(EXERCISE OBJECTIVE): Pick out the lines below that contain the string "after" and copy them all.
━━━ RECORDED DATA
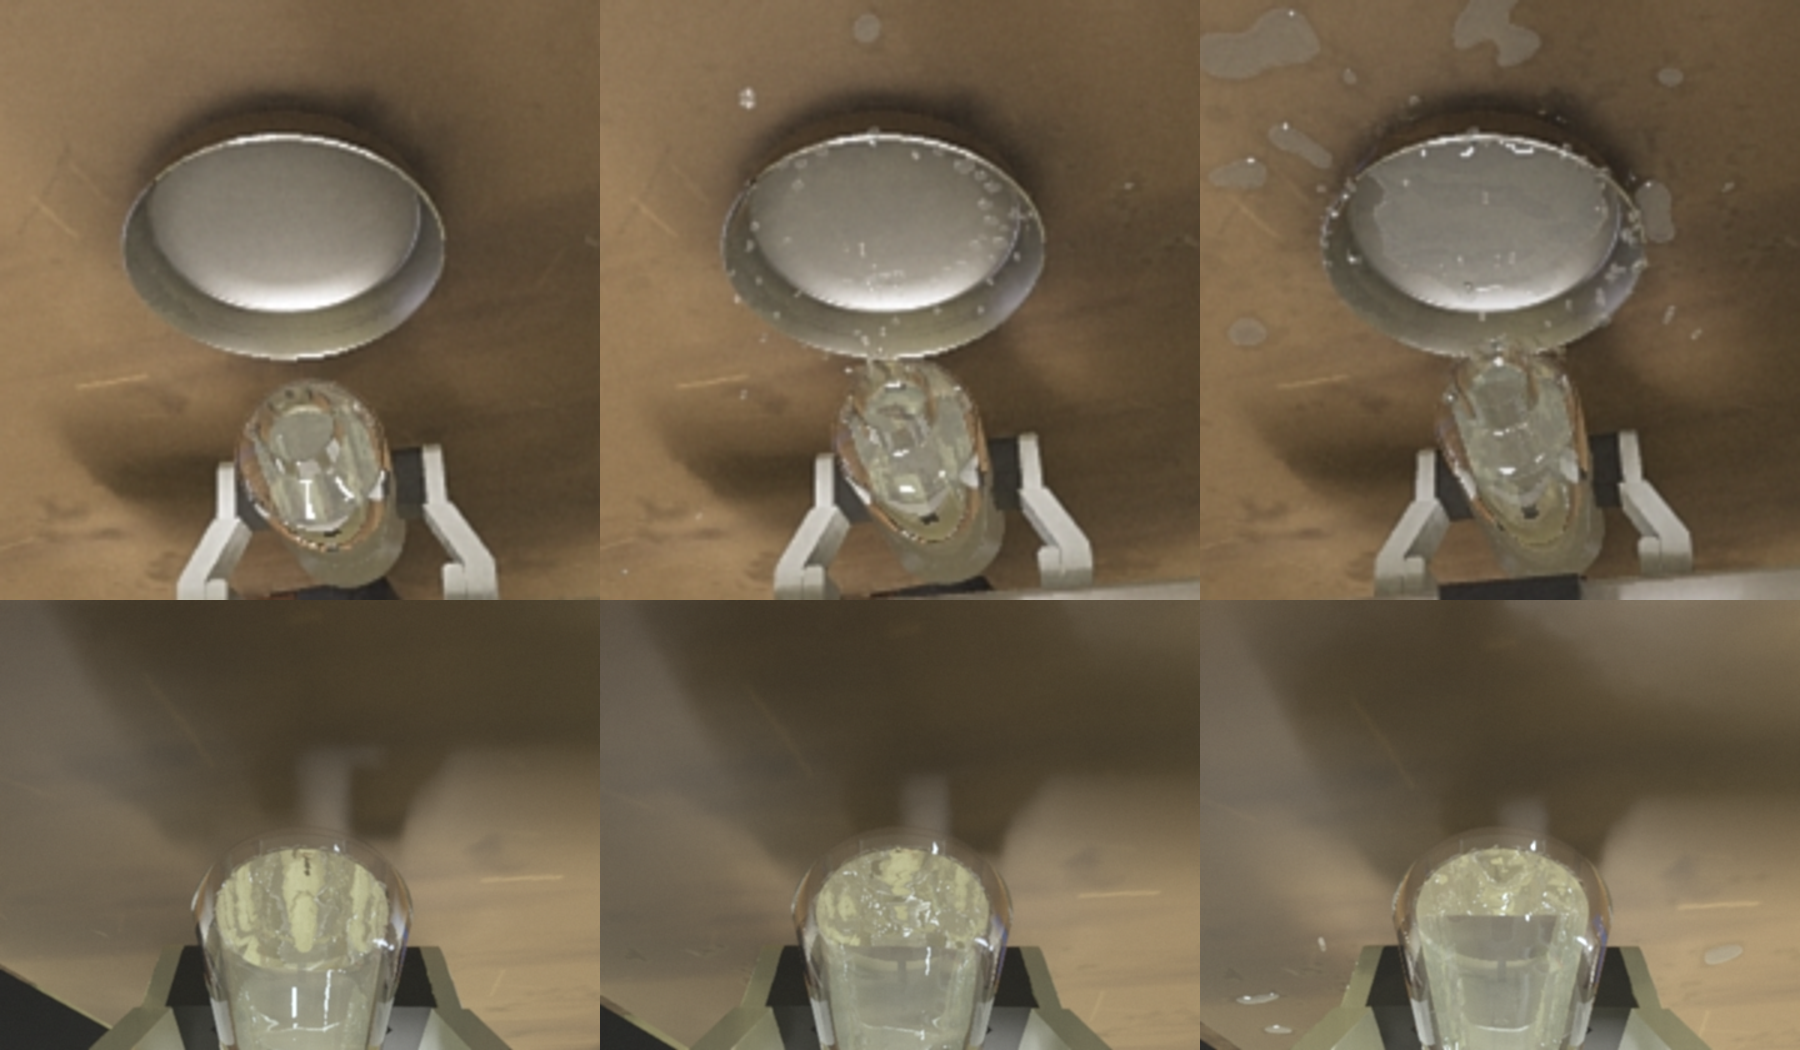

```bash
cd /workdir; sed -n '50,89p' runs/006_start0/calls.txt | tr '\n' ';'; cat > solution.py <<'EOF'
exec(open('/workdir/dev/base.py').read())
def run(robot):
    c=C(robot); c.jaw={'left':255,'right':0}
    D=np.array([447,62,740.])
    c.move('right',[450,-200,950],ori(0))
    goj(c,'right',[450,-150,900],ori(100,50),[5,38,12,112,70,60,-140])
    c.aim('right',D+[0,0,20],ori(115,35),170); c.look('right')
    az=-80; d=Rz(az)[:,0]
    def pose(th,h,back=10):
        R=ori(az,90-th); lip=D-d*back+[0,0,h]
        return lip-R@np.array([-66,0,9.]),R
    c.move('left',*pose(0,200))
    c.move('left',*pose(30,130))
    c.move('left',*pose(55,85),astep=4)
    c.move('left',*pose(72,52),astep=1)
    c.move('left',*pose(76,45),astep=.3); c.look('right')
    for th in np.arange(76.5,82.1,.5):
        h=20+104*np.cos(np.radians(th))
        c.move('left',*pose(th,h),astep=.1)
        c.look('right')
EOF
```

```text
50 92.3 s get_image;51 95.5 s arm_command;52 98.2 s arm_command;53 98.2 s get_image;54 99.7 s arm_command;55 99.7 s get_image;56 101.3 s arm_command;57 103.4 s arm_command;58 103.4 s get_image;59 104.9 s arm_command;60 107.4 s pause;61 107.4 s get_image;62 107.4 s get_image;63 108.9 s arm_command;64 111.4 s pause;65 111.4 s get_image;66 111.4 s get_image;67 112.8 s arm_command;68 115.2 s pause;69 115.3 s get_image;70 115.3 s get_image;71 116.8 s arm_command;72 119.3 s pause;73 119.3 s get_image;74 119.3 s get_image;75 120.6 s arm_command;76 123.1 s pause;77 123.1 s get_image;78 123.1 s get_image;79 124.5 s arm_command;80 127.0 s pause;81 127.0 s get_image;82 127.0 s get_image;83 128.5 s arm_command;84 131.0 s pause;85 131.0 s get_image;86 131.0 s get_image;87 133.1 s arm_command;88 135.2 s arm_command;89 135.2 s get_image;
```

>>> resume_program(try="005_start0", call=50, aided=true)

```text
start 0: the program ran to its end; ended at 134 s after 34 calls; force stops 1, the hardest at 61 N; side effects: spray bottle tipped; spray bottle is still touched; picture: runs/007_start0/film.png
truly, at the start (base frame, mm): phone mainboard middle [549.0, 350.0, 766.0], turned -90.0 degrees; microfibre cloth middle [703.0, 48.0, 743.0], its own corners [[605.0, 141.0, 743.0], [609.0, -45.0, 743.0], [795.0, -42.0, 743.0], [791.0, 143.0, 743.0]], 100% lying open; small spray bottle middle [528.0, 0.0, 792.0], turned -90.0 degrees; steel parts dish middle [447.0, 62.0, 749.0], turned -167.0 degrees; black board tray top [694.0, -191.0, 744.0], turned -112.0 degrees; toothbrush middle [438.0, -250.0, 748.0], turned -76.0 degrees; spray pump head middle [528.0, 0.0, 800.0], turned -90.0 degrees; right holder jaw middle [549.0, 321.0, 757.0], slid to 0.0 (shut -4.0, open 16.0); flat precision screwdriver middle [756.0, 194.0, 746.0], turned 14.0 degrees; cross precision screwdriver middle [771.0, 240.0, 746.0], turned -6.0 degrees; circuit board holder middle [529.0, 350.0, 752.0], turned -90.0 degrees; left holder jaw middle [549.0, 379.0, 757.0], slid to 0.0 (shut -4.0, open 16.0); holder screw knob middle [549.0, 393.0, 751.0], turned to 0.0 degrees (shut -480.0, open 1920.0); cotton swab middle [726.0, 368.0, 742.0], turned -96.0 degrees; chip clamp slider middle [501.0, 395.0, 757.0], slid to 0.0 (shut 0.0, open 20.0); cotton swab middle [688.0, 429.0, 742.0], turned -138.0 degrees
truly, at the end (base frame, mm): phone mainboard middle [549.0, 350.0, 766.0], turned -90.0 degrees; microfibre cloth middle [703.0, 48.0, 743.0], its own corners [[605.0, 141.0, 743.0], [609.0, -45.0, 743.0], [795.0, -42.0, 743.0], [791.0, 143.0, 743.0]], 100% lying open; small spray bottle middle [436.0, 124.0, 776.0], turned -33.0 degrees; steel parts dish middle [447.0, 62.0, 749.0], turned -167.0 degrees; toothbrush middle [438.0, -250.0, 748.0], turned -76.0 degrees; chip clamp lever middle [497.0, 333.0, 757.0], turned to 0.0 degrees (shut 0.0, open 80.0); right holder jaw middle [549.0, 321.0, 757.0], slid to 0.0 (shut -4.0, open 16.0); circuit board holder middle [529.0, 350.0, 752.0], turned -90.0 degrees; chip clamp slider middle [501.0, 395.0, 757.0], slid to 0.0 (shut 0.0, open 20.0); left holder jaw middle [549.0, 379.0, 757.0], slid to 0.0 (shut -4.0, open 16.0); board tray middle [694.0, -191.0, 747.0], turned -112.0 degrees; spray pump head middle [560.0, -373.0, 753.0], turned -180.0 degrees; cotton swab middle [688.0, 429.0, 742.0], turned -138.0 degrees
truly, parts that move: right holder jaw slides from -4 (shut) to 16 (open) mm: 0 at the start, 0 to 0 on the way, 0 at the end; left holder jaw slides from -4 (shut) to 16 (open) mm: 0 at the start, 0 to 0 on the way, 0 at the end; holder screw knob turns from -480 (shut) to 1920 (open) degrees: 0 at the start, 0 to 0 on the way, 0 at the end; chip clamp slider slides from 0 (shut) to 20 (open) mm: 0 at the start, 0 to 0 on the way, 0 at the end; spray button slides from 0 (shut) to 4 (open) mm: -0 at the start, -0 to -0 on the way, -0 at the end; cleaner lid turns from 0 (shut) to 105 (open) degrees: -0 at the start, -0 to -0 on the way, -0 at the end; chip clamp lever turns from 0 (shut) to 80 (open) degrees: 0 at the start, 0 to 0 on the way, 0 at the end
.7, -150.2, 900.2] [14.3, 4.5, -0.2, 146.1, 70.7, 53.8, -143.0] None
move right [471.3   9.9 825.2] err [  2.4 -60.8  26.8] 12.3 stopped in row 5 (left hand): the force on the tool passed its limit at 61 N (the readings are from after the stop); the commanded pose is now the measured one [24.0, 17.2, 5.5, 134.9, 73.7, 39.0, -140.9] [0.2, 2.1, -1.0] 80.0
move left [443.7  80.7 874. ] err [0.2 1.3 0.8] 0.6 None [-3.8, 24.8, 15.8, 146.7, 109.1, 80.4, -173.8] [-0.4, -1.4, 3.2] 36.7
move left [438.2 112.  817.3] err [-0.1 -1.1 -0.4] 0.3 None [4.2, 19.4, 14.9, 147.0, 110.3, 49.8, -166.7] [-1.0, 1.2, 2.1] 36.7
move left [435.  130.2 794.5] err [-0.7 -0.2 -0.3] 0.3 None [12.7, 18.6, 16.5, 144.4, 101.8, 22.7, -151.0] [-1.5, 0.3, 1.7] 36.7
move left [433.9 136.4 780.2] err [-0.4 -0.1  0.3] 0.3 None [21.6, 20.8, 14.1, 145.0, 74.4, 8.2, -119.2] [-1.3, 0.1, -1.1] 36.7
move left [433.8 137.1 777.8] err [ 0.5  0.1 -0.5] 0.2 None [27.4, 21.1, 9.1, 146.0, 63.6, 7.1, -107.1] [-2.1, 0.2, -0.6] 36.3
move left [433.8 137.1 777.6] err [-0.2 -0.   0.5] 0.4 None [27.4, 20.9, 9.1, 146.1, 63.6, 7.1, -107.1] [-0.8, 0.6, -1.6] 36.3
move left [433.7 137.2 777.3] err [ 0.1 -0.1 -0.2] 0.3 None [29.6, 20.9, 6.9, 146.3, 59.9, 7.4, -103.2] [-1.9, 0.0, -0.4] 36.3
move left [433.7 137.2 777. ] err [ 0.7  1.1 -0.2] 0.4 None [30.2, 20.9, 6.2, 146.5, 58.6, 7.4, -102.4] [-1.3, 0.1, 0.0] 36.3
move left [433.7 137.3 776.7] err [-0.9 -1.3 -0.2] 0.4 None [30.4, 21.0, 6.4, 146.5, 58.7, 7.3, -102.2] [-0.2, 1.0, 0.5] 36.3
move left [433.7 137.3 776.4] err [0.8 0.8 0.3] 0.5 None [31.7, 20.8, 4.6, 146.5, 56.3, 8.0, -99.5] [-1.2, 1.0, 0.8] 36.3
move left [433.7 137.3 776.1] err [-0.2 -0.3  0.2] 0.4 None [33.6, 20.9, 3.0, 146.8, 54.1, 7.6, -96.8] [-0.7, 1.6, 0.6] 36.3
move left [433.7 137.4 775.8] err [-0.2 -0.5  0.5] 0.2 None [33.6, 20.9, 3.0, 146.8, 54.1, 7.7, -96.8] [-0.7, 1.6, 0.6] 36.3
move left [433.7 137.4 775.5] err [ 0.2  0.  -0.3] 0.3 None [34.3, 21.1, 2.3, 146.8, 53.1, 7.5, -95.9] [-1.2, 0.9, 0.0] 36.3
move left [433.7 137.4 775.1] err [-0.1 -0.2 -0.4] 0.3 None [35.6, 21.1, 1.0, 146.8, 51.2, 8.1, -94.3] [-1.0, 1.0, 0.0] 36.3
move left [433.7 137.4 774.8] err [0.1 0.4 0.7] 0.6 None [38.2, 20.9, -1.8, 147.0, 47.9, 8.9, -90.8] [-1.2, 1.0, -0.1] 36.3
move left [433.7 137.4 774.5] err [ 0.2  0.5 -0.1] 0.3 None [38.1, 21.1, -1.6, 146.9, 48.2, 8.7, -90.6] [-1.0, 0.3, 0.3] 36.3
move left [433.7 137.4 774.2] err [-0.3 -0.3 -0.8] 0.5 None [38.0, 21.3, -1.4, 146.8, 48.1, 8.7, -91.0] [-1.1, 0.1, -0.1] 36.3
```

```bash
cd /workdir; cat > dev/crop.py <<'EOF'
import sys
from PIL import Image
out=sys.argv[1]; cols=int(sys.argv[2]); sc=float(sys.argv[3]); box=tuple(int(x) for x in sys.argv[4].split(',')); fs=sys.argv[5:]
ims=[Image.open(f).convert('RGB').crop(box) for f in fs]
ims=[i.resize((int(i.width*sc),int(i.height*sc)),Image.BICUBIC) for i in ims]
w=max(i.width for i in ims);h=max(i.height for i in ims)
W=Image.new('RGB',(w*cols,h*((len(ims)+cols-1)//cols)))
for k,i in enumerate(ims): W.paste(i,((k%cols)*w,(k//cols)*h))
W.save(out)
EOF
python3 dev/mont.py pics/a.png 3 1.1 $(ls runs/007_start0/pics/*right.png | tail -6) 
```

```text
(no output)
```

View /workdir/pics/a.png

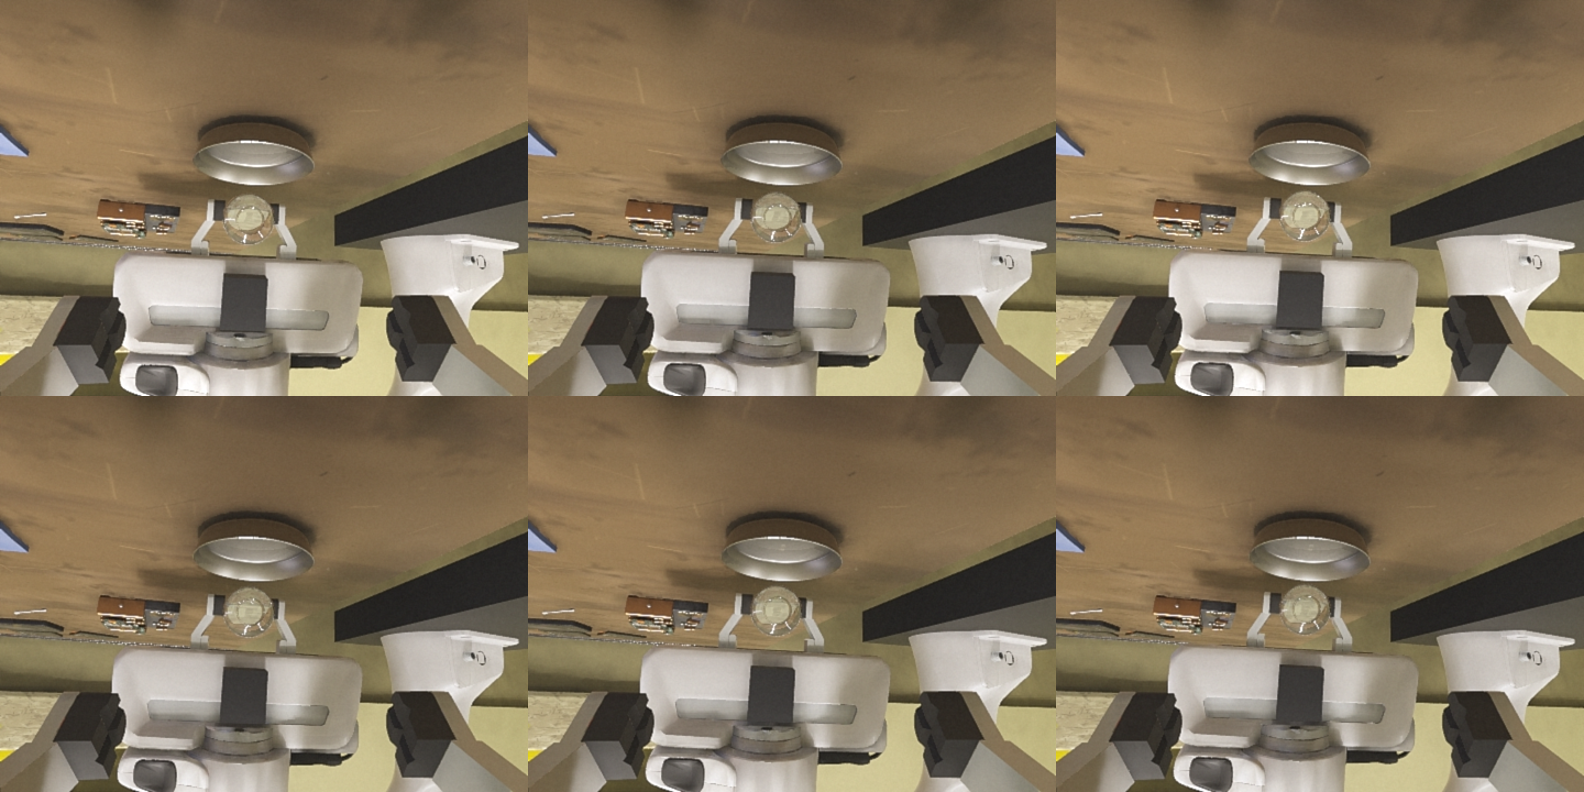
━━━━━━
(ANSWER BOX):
start 0: the program ran to its end; ended at 134 s after 34 calls; force stops 1, the hardest at 61 N; side effects: spray bottle tipped; spray bottle is still touched; picture: runs/007_start0/film.png
move right [471.3   9.9 825.2] err [  2.4 -60.8  26.8] 12.3 stopped in row 5 (left hand): the force on the tool passed its limit at 61 N (the readings are from after the stop); the commanded pose is now the measured one [24.0, 17.2, 5.5, 134.9, 73.7, 39.0, -140.9] [0.2, 2.1, -1.0] 80.0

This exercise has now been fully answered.